Gartner analyst Eric Paulak told CW360.com, "We would not recommend people jump ship right now. WorldCom is not going to fall apart in the way KPNQWest [the bankrupt European telco] has."

Paulak added that most of WorldCom clients do not have adequate termination clauses in their contracts, which means they could be hit with punitive payments for dropping the troubled telco.

WorldCom was pushed to the brink of bankruptcy this week when it admitted to a £2.5bn hole in its accounts.
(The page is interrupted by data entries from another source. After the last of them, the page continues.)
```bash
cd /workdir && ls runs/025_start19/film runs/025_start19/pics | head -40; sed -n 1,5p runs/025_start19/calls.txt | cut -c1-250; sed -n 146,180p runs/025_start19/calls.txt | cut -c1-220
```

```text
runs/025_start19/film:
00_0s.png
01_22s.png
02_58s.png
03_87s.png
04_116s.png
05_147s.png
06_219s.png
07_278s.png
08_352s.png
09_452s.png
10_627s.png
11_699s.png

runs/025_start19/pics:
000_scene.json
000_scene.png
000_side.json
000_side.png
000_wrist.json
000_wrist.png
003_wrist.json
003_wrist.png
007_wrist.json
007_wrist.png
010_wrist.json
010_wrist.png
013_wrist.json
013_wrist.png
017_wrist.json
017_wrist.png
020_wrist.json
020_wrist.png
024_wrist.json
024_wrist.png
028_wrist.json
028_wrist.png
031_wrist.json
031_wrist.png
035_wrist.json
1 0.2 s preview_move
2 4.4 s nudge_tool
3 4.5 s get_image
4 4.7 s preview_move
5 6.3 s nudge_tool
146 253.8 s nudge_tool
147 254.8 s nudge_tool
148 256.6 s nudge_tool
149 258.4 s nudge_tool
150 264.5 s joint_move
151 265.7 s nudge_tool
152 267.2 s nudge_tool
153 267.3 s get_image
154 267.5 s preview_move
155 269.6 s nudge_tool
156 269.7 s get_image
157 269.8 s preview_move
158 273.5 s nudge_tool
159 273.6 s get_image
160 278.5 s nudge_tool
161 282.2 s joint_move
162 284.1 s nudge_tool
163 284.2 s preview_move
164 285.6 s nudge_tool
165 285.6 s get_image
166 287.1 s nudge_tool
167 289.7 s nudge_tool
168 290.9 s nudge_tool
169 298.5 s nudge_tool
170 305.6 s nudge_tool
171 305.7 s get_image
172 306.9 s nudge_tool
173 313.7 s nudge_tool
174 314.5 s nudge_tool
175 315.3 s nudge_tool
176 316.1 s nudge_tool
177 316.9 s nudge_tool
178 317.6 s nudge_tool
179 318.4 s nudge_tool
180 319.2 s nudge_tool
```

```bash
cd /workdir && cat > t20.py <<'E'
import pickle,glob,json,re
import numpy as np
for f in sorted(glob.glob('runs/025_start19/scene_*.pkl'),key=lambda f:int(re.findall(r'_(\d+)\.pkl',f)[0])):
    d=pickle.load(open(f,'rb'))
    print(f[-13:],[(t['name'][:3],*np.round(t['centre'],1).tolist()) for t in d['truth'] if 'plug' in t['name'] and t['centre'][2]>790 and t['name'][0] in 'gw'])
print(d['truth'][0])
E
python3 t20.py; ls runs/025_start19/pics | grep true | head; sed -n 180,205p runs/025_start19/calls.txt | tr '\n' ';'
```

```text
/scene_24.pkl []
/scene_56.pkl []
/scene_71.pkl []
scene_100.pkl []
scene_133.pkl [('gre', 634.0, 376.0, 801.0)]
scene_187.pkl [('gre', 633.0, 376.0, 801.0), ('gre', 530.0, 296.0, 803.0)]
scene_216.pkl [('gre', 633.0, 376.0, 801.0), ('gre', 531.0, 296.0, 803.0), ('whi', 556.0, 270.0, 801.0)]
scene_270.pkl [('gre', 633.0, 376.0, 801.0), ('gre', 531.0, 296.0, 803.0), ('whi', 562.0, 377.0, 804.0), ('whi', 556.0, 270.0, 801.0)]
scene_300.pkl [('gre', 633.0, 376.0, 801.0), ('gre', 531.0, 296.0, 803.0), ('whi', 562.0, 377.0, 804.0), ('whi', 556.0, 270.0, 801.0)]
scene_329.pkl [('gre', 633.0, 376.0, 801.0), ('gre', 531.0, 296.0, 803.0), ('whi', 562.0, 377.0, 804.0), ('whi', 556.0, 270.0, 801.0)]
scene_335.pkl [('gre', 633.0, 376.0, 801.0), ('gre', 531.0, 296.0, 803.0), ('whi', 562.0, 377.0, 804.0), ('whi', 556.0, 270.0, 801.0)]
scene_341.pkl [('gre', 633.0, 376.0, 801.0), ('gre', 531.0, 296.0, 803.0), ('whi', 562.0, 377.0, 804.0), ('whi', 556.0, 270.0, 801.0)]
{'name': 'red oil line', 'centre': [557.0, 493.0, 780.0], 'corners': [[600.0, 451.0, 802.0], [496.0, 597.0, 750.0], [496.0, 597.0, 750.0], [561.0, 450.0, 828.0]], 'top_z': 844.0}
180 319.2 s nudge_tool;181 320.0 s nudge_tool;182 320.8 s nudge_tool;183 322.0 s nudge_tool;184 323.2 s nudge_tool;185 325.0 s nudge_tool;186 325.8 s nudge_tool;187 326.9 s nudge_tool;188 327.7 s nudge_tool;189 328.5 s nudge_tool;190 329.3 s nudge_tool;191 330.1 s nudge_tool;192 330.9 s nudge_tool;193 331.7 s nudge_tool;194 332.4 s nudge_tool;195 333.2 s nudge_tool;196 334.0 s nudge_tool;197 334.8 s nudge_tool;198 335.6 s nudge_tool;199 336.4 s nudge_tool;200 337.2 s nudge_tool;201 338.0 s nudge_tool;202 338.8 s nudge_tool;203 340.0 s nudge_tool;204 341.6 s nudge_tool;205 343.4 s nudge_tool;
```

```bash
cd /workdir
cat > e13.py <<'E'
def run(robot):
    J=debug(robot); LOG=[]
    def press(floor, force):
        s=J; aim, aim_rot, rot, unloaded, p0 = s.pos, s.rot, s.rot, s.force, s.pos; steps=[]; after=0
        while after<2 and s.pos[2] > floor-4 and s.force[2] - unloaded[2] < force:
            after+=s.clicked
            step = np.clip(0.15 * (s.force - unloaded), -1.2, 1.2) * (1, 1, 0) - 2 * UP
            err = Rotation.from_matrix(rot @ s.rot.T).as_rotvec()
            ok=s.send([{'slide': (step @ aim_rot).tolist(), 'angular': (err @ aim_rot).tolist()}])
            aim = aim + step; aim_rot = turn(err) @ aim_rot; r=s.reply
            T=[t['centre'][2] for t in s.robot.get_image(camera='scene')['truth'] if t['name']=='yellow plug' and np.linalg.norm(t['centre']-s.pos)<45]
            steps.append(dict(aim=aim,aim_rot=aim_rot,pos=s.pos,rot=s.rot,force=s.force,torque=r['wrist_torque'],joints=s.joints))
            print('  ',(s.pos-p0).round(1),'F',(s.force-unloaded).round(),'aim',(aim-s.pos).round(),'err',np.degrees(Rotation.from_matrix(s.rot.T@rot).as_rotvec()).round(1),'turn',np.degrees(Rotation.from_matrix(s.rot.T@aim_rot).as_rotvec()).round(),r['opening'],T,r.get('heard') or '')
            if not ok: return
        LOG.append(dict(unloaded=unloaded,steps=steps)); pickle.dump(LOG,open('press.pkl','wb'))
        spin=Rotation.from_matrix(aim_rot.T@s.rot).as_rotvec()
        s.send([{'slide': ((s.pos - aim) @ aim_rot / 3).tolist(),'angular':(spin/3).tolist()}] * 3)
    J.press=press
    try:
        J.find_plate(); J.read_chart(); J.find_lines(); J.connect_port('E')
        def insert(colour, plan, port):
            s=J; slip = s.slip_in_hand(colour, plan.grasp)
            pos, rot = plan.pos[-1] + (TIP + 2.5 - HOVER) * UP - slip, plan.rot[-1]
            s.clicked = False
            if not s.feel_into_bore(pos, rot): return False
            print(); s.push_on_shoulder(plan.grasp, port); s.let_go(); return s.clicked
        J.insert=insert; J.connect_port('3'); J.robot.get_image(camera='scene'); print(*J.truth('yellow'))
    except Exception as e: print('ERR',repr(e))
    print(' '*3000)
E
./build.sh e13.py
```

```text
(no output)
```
It now faces US congressional and Securities and Exchange Commission investigations.

Both Meta and Gartner agree that there is no immediate risk that WorldCom will pull the plug but Meta warned, "Service quality will decline rapidly".

It urged users without exit clauses in their contracts to "examine their contractual commitments and plan to migrate business-critical traffic immediately to other carriers to mitigate against catastrophic failure."

The analyst group urged users to watch WorldCom cashflow pronouncements closely as the company cuts staffing, capital outlays and sells off parts of the network to fund continuing operations and maintenance.

Meta Group has predicted that telecom pricing will rise in 12 to 18 months by some 10% to 15%. In the short term, however, "prices will continue to drop as stronger competitors drive weaker competitors from the field, starving them of cashflow by competing with lower prices".

Analysts groups such as Meta, Gartner and Yankee Group insist that enterprises should focus on the stability of their networks rather than the cost of telecommunications services.

"The cost to the business of a network outage is frequently much higher than any savings offered by discount carriers," warned Meta.